I suppose I should explain why this issue of TWD is so late. So I’m sitting on the living room couch a couple of weeks ago, and I notice that Boots the Cat is staring at the ceiling. This is not unusual, because Boots is obsessed with ceilings in general, and this ceiling in particular due to the honking huge ugly ceiling fan the previous owner of this pile installed. We’ve always meant to take it down, but that would leave a big hole in the ceiling and would also require me to climb up there, which, as will become apparent in a moment, would be a very bad idea. Anyway, I glance up and notice that Mister Boots is actually staring at a huge, nasty-looking spider crawling across the ceiling and due to arrive above my head in about 30 seconds.

I have a problem with spiders, which is too bad because this house is infested with about nine different species of them. I’ve taught myself to ignore them most of the time, at least the little ones, but I happen to know this one is the kind that bite, a lesson I learned about a week after we moved in, when I sustained a chomp on my hand that took a month to heal.
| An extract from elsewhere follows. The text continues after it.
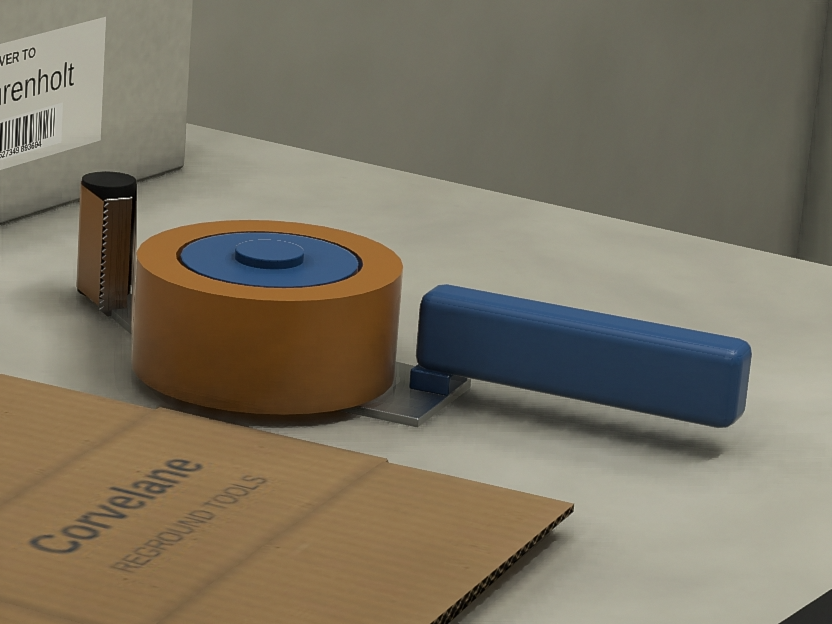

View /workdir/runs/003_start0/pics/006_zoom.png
So I hop up and go out to the kitchen, where we have a tall, heavy chair of the sort intended to be used at a breakfast bar (which we do not have, so I don’t know why we have the chair). It’s tall enough to put me up near the ceiling, so I drag it into the living room and clamber awkwardly up, intending to show the spider a fascinating article on funicular railways I’d been reading in the magazine our local electric coop puts out instead of reliable power. I’ve never met a spider who wasn’t totally into railroads, so maybe we can be friends.

In retrospect, I figure that my shoulders must have been about eight feet above the floor when everything went wrong. Somehow the stool began to tip, launching me into thin air, whereupon gravity kicked in and I fell straight to the wooden floor, landing on my right shoulder. From eight feet up. The Very Heavy Stool, meanwhile, was doing its own acrobatics, and somehow managed to land on top of me, smashing my left knee, left upper arm and (go figure) my right hand. It hurt. Everything hurt.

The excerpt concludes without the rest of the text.